Impossible de dresser un profil type du joueur addict. À SOS Joueurs, Armelle Achour, psychologue et fondatrice de l'association, relève simplement quelques constantes : « On remarque que beaucoup de joueurs dépendants ont gagné au début une grosse somme. Ce qui les a incités à rejouer. Parallèlement, ils ont souvent connu une rupture dans leur vie : divorce, décès, perte d'emploi... ». Beaucoup consacrent au jeu la totalité de leur salaire ou allocation Assedic. Quelquefois même les allocations familiales. « J'ai des patients qui accumulent pendant plus d'un an des factures dans un tiroir, sans même ouvrir les enveloppes », raconte Armelle Achour. Ils ont trois, quatre, voire cinq crédits revolving sur le dos et sont interdits bancaires pour avoir payé leurs dettes de jeu avec des chèques sans provision. Beaucoup ont entraîné leur famille dans la spirale infernale du jeu avant de plonger dans la dépression ou la délinquance, toute ressource extérieure épuisée. 80 % des usagers de SOS Joueurs sont dépressifs. 20 % ont commis des délits : détournements de fonds, vente de biens gagés, malversations, abus de confiance, vols qualifiés, cambriolages et escroqueries en tout genre. Mais rien n'apparaît dans les statistiques de la justice. Selon le psychiatre strasbourgeois Christian Bucher, expert judiciaire auprès de la cour d'appel de Colmar, les joueurs délinquants seraient enclins à cacher leurs problèmes de jeu. Et les tribunaux ne parviendraient pas à les déceler, faute d'expertise psychiatrique. « Celle-ci n'est pas obligatoire dans les tribunaux correctionnels, donc rarement demandée par les magistrats », note le praticien.

La France en retard

En France, aucun service de l'État n'évalue les effets sociaux, sanitaires et économiques du jeu, nocifs ou pas.
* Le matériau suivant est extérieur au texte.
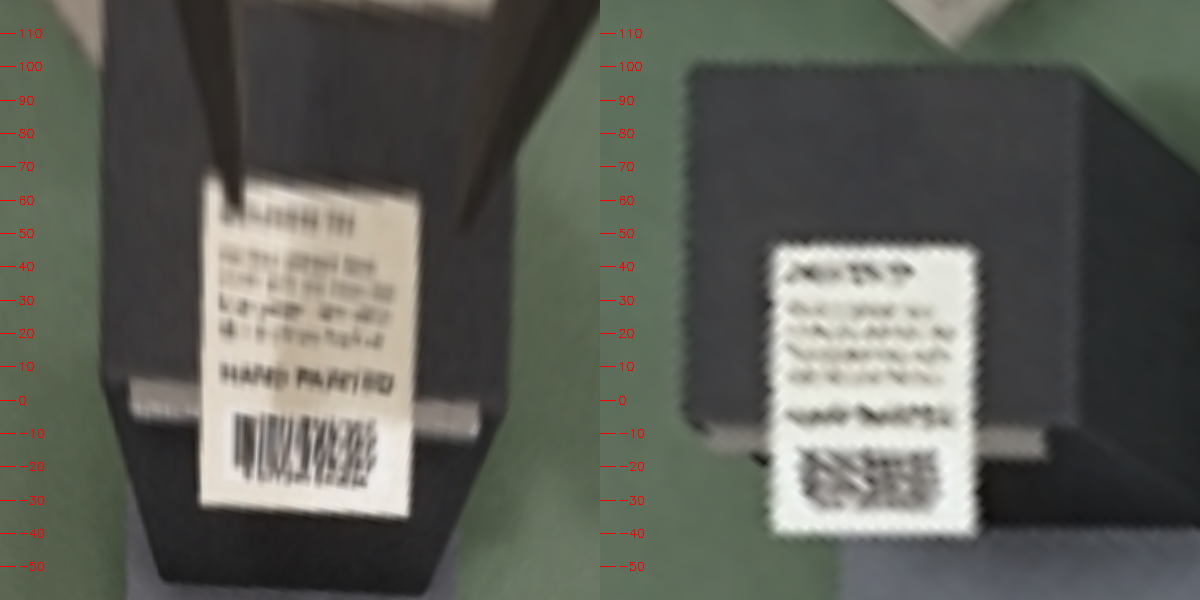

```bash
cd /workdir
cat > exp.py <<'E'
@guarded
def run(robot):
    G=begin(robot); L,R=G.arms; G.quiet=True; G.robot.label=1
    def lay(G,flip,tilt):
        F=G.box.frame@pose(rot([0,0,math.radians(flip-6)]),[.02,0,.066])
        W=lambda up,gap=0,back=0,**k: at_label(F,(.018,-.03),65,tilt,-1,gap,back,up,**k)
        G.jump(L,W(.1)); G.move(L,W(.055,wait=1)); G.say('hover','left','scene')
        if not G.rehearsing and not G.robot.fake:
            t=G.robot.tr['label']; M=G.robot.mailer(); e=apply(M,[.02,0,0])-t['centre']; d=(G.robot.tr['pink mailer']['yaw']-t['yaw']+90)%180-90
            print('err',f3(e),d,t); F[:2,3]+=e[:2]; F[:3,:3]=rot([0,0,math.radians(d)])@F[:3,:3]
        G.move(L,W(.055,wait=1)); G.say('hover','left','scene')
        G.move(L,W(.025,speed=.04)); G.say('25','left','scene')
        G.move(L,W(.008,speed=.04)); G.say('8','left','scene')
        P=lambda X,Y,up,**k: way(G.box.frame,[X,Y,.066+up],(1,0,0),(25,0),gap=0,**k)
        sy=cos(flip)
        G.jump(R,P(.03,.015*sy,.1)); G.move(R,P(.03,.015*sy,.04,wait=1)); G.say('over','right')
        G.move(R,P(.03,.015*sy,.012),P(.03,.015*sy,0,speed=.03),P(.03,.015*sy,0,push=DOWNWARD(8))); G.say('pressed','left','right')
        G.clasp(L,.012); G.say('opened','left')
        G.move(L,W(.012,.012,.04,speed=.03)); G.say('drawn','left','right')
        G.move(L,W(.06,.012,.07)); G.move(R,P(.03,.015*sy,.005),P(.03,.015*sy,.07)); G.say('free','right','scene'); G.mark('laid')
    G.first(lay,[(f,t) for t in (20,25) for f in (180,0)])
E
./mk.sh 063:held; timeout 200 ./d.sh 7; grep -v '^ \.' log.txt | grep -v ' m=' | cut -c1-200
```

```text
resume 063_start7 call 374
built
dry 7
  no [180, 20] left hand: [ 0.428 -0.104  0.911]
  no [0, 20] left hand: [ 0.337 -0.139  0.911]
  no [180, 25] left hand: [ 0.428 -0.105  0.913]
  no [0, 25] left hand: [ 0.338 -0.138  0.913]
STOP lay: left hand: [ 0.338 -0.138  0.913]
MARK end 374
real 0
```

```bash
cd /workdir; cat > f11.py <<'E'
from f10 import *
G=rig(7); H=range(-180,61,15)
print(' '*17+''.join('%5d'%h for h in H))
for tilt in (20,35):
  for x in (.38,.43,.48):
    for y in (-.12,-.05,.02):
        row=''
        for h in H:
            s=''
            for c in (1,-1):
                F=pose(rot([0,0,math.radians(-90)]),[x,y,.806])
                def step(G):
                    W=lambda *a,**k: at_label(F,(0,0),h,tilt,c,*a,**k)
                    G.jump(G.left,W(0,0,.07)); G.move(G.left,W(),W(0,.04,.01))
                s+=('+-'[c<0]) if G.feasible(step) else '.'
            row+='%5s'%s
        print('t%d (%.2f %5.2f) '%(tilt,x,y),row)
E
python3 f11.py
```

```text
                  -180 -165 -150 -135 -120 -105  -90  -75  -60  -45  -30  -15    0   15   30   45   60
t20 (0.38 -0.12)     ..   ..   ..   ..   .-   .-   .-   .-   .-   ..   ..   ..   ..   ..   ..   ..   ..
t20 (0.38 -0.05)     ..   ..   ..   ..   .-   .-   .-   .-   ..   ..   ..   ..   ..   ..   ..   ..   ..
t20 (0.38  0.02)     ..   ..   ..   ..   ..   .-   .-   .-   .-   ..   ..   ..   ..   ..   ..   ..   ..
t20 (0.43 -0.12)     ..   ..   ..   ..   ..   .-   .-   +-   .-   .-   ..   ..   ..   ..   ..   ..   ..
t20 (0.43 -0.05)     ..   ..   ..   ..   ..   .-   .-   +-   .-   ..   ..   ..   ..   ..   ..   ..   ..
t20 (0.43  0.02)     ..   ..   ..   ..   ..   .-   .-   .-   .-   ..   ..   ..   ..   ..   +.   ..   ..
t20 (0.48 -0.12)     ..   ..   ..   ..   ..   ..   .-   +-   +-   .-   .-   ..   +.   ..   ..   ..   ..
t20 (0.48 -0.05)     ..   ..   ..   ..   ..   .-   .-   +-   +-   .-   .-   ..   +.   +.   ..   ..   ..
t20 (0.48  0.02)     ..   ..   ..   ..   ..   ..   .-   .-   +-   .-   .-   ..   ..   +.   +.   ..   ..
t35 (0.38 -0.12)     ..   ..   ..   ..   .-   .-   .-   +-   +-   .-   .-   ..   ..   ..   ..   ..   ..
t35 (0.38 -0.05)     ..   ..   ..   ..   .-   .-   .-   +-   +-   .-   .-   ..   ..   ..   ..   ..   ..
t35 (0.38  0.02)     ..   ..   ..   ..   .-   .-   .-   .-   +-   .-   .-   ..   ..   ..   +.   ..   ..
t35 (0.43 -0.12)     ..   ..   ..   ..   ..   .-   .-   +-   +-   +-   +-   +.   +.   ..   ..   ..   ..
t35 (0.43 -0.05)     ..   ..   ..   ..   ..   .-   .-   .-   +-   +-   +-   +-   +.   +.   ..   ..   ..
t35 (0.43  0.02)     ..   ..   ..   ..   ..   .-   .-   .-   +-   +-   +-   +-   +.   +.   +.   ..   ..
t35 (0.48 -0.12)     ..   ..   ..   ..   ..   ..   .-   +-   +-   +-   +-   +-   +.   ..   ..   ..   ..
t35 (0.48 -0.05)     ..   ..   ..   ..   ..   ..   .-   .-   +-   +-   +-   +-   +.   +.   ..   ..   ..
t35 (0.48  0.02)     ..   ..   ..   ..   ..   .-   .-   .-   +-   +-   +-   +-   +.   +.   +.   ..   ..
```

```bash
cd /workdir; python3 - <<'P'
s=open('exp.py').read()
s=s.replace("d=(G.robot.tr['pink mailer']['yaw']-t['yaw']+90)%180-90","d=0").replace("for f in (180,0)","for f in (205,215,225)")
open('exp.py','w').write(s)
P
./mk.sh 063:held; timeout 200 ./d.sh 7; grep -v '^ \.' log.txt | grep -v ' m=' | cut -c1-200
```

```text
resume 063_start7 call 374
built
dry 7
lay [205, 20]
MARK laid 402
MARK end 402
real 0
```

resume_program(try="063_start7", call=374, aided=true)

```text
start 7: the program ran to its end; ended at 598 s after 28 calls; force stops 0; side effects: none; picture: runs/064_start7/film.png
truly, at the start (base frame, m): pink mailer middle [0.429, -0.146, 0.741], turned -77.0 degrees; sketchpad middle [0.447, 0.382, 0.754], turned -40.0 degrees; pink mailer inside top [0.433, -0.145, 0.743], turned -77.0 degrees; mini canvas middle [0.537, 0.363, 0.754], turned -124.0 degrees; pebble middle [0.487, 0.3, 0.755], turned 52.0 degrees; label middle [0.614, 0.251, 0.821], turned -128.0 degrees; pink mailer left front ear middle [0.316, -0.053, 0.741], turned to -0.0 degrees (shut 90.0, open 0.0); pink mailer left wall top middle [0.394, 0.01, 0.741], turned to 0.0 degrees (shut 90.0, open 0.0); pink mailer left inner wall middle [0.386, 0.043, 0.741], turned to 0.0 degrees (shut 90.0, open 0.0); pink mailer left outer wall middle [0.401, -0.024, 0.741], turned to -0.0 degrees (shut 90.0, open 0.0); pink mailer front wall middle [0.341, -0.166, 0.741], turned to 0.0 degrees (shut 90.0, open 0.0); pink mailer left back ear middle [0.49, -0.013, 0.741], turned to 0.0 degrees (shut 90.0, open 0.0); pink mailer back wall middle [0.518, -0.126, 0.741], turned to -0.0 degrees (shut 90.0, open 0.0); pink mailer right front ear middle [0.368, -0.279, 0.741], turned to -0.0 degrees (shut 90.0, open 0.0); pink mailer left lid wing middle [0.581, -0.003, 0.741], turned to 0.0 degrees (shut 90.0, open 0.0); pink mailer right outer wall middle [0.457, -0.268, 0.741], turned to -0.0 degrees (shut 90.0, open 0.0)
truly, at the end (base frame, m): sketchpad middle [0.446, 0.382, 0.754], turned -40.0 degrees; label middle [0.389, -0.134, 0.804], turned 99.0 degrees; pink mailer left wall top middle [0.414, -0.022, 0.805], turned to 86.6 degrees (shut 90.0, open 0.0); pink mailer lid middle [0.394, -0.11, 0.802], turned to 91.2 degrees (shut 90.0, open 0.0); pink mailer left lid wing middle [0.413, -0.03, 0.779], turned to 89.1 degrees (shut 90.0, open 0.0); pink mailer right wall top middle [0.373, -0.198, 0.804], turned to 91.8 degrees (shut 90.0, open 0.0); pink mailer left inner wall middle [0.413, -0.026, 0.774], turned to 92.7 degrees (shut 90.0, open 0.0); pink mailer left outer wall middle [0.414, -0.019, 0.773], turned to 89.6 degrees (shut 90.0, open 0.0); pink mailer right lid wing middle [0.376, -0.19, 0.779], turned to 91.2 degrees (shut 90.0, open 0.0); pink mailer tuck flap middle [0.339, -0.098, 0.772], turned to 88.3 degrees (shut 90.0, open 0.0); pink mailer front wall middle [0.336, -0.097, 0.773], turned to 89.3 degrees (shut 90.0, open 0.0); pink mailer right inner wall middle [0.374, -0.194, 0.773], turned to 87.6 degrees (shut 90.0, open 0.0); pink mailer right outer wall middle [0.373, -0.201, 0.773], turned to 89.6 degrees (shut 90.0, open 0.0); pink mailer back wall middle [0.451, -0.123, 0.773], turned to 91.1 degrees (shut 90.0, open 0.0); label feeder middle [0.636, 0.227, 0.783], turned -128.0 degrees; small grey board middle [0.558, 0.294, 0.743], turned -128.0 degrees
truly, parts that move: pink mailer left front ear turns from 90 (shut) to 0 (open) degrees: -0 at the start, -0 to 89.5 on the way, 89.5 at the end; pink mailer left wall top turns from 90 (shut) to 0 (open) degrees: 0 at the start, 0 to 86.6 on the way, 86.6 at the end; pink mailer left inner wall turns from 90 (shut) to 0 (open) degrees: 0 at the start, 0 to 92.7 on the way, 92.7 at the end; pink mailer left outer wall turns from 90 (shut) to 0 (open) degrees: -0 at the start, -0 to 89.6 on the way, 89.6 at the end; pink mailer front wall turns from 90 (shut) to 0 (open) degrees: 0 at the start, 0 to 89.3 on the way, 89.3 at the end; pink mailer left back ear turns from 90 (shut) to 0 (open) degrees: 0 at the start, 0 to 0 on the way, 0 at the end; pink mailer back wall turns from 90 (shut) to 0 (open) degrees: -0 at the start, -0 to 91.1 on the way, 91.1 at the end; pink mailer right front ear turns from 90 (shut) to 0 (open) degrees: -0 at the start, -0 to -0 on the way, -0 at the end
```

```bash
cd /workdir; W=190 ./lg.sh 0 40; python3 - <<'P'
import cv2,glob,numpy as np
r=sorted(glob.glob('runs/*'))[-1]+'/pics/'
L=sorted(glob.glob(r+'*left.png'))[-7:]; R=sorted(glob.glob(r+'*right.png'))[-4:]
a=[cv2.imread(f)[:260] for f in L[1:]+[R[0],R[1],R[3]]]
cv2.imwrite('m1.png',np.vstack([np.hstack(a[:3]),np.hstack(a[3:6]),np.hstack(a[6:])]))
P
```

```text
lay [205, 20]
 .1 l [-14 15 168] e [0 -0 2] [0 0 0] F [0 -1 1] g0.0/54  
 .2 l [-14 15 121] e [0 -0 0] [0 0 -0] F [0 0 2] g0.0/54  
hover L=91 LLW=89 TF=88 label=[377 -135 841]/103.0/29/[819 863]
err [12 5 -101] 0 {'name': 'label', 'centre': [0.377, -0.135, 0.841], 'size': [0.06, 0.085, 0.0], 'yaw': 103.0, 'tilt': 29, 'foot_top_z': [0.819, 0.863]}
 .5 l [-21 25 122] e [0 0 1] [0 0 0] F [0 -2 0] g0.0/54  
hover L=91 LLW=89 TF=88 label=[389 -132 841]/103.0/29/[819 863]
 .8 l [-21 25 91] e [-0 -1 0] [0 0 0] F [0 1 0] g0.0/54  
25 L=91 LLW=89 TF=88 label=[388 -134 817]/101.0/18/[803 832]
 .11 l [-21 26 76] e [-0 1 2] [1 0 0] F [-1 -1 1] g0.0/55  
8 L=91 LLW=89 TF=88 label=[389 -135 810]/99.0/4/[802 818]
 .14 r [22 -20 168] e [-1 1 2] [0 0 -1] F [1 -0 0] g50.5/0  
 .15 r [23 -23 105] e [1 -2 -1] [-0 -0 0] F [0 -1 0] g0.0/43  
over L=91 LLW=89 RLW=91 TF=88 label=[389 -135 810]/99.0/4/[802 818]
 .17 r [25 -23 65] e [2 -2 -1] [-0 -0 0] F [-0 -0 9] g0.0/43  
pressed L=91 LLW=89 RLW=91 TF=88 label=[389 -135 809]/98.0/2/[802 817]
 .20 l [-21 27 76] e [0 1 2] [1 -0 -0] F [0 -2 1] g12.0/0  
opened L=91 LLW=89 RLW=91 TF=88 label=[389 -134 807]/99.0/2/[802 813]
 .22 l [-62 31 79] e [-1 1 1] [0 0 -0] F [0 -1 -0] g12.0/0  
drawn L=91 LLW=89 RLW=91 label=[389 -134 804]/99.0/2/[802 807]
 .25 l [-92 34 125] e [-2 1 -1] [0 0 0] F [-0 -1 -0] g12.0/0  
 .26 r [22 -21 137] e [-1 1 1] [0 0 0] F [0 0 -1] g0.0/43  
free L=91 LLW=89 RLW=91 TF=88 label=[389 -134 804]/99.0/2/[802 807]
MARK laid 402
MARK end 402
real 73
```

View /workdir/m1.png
La dernière publication relative aux joueurs remonte à 1993. Par ailleurs, aucune étude épidémiologique ou clinique approfondie n'a encore été réalisée sur les joueurs addicts. Une carence inquiétante dont la Cour des comptes s'est émue dans son rapport 2001. Autre signal d'alarme : un rapport du Sénat, « Les jeux de hasard et d'argent », rendu public en février 2002. « La prise en charge des joueurs dépendants par notre système de santé publique est totalement déficiente », note son rapporteur, le sénateur François Trucy.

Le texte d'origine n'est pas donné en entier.